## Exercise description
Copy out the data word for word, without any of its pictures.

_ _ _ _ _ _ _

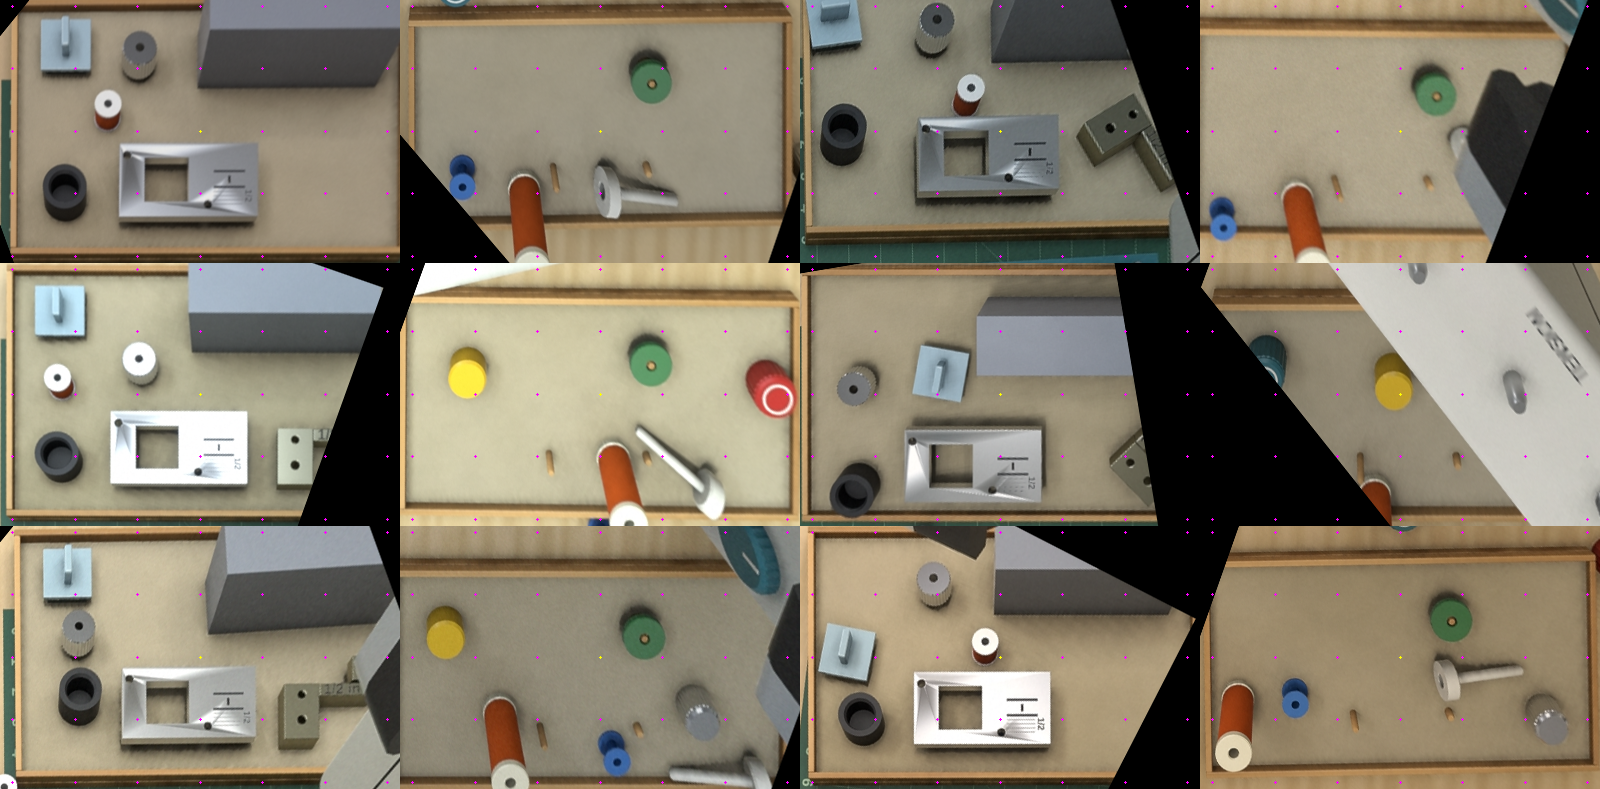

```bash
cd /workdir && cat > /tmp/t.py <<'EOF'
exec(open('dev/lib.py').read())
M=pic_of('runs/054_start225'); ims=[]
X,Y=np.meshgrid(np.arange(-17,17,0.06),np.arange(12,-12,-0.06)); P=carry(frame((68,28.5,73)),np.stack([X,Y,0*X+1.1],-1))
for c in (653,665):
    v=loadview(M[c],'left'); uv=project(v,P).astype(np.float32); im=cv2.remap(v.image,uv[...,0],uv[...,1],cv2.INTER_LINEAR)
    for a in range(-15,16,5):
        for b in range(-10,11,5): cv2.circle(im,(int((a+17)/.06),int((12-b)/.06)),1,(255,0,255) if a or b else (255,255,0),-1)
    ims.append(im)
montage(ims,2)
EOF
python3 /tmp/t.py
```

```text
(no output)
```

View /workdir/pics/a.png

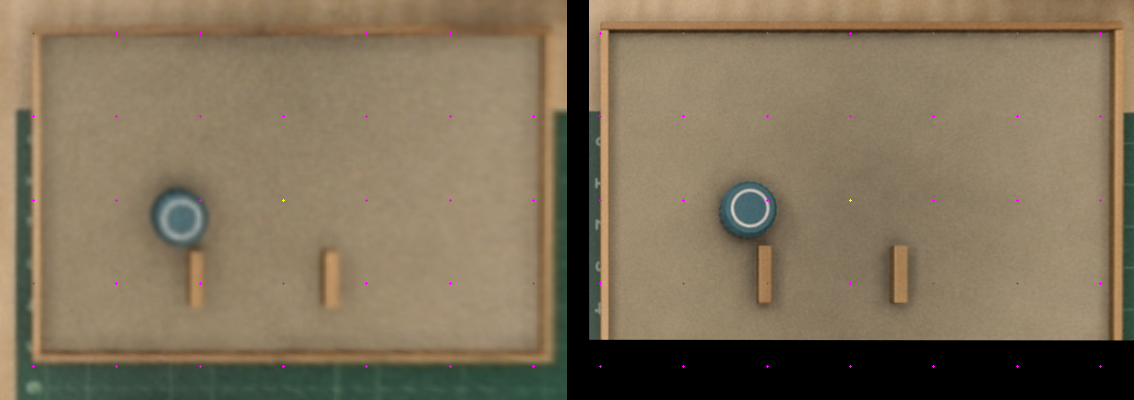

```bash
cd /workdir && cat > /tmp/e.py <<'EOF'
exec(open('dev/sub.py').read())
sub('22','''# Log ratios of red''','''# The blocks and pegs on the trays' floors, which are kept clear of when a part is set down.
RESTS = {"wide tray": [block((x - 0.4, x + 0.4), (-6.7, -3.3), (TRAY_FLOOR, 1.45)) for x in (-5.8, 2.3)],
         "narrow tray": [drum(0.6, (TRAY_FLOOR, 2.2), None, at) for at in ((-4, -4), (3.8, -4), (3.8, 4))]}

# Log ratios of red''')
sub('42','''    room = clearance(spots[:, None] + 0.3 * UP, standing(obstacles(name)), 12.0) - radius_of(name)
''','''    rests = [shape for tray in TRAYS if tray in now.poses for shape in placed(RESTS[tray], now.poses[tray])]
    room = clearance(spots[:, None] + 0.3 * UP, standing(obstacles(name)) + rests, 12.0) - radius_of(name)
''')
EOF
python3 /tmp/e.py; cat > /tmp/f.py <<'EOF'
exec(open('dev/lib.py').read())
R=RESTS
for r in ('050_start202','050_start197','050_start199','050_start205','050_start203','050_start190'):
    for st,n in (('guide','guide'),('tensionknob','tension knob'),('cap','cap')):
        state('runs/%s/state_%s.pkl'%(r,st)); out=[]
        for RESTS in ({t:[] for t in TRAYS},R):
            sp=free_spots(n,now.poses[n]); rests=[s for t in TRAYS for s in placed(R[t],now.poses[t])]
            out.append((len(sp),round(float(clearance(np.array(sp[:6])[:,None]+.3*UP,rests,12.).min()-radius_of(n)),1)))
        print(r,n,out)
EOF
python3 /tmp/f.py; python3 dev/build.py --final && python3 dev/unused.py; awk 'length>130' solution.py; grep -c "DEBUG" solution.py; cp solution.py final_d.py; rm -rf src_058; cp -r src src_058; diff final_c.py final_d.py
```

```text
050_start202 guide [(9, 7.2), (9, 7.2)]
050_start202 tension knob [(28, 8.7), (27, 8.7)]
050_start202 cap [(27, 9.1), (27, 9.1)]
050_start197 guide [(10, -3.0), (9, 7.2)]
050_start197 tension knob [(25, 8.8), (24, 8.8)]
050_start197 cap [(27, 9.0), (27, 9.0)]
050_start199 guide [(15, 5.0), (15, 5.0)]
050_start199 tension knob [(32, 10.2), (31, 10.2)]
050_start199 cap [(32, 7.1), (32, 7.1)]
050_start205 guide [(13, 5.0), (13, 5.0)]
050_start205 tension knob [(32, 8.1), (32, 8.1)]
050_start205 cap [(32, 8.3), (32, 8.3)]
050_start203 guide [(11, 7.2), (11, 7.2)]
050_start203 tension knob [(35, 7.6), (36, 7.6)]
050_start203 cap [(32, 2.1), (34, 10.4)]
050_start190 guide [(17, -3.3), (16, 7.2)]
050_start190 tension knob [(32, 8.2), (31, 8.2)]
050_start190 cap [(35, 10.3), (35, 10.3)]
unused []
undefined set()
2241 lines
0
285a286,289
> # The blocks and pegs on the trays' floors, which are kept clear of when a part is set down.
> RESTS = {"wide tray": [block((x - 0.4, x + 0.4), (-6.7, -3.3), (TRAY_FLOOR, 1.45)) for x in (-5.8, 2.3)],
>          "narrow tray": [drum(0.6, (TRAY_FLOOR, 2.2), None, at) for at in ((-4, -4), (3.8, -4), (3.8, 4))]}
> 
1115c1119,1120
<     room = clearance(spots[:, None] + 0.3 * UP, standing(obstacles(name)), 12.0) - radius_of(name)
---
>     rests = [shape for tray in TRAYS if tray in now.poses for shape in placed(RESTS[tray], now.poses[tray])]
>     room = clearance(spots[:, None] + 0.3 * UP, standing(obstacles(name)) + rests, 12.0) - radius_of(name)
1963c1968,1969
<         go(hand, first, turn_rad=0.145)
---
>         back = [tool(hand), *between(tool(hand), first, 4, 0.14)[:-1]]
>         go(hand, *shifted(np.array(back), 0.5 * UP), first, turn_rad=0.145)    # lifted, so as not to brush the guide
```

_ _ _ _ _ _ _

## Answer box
```bash
cd /workdir && cat > /tmp/t.py <<'EOF'
exec(open('dev/lib.py').read())
M=pic_of('runs/054_start225'); ims=[]
X,Y=np.meshgrid(np.arange(-17,17,0.06),np.arange(12,-12,-0.06)); P=carry(frame((68,28.5,73)),np.stack([X,Y,0*X+1.1],-1))
for c in (653,665):
    v=loadview(M[c],'left'); uv=project(v,P).astype(np.float32); im=cv2.remap(v.image,uv[...,0],uv[...,1],cv2.INTER_LINEAR)
    for a in range(-15,16,5):
        for b in range(-10,11,5): cv2.circle(im,(int((a+17)/.06),int((12-b)/.06)),1,(255,0,255) if a or b else (255,255,0),-1)
    ims.append(im)
montage(ims,2)
EOF
python3 /tmp/t.py
```

```text
(no output)
```

View /workdir/pics/a.png


```bash
cd /workdir && cat > /tmp/e.py <<'EOF'
exec(open('dev/sub.py').read())
sub('22','''# Log ratios of red''','''# The blocks and pegs on the trays' floors, which are kept clear of when a part is set down.
RESTS = {"wide tray": [block((x - 0.4, x + 0.4), (-6.7, -3.3), (TRAY_FLOOR, 1.45)) for x in (-5.8, 2.3)],
         "narrow tray": [drum(0.6, (TRAY_FLOOR, 2.2), None, at) for at in ((-4, -4), (3.8, -4), (3.8, 4))]}

# Log ratios of red''')
sub('42','''    room = clearance(spots[:, None] + 0.3 * UP, standing(obstacles(name)), 12.0) - radius_of(name)
''','''    rests = [shape for tray in TRAYS if tray in now.poses for shape in placed(RESTS[tray], now.poses[tray])]
    room = clearance(spots[:, None] + 0.3 * UP, standing(obstacles(name)) + rests, 12.0) - radius_of(name)
''')
EOF
python3 /tmp/e.py; cat > /tmp/f.py <<'EOF'
exec(open('dev/lib.py').read())
R=RESTS
for r in ('050_start202','050_start197','050_start199','050_start205','050_start203','050_start190'):
    for st,n in (('guide','guide'),('tensionknob','tension knob'),('cap','cap')):
        state('runs/%s/state_%s.pkl'%(r,st)); out=[]
        for RESTS in ({t:[] for t in TRAYS},R):
            sp=free_spots(n,now.poses[n]); rests=[s for t in TRAYS for s in placed(R[t],now.poses[t])]
            out.append((len(sp),round(float(clearance(np.array(sp[:6])[:,None]+.3*UP,rests,12.).min()-radius_of(n)),1)))
        print(r,n,out)
EOF
python3 /tmp/f.py; python3 dev/build.py --final && python3 dev/unused.py; awk 'length>130' solution.py; grep -c "DEBUG" solution.py; cp solution.py final_d.py; rm -rf src_058; cp -r src src_058; diff final_c.py final_d.py
```

```text
050_start202 guide [(9, 7.2), (9, 7.2)]
050_start202 tension knob [(28, 8.7), (27, 8.7)]
050_start202 cap [(27, 9.1), (27, 9.1)]
050_start197 guide [(10, -3.0), (9, 7.2)]
050_start197 tension knob [(25, 8.8), (24, 8.8)]
050_start197 cap [(27, 9.0), (27, 9.0)]
050_start199 guide [(15, 5.0), (15, 5.0)]
050_start199 tension knob [(32, 10.2), (31, 10.2)]
050_start199 cap [(32, 7.1), (32, 7.1)]
050_start205 guide [(13, 5.0), (13, 5.0)]
050_start205 tension knob [(32, 8.1), (32, 8.1)]
050_start205 cap [(32, 8.3), (32, 8.3)]
050_start203 guide [(11, 7.2), (11, 7.2)]
050_start203 tension knob [(35, 7.6), (36, 7.6)]
050_start203 cap [(32, 2.1), (34, 10.4)]
050_start190 guide [(17, -3.3), (16, 7.2)]
050_start190 tension knob [(32, 8.2), (31, 8.2)]
050_start190 cap [(35, 10.3), (35, 10.3)]
unused []
undefined set()
2241 lines
0
285a286,289
> # The blocks and pegs on the trays' floors, which are kept clear of when a part is set down.
> RESTS = {"wide tray": [block((x - 0.4, x + 0.4), (-6.7, -3.3), (TRAY_FLOOR, 1.45)) for x in (-5.8, 2.3)],
>          "narrow tray": [drum(0.6, (TRAY_FLOOR, 2.2), None, at) for at in ((-4, -4), (3.8, -4), (3.8, 4))]}
> 
1115c1119,1120
<     room = clearance(spots[:, None] + 0.3 * UP, standing(obstacles(name)), 12.0) - radius_of(name)
---
>     rests = [shape for tray in TRAYS if tray in now.poses for shape in placed(RESTS[tray], now.poses[tray])]
>     room = clearance(spots[:, None] + 0.3 * UP, standing(obstacles(name)) + rests, 12.0) - radius_of(name)
1963c1968,1969
<         go(hand, first, turn_rad=0.145)
---
>         back = [tool(hand), *between(tool(hand), first, 4, 0.14)[:-1]]
>         go(hand, *shifted(np.array(back), 0.5 * UP), first, turn_rad=0.145)    # lifted, so as not to brush the guide
```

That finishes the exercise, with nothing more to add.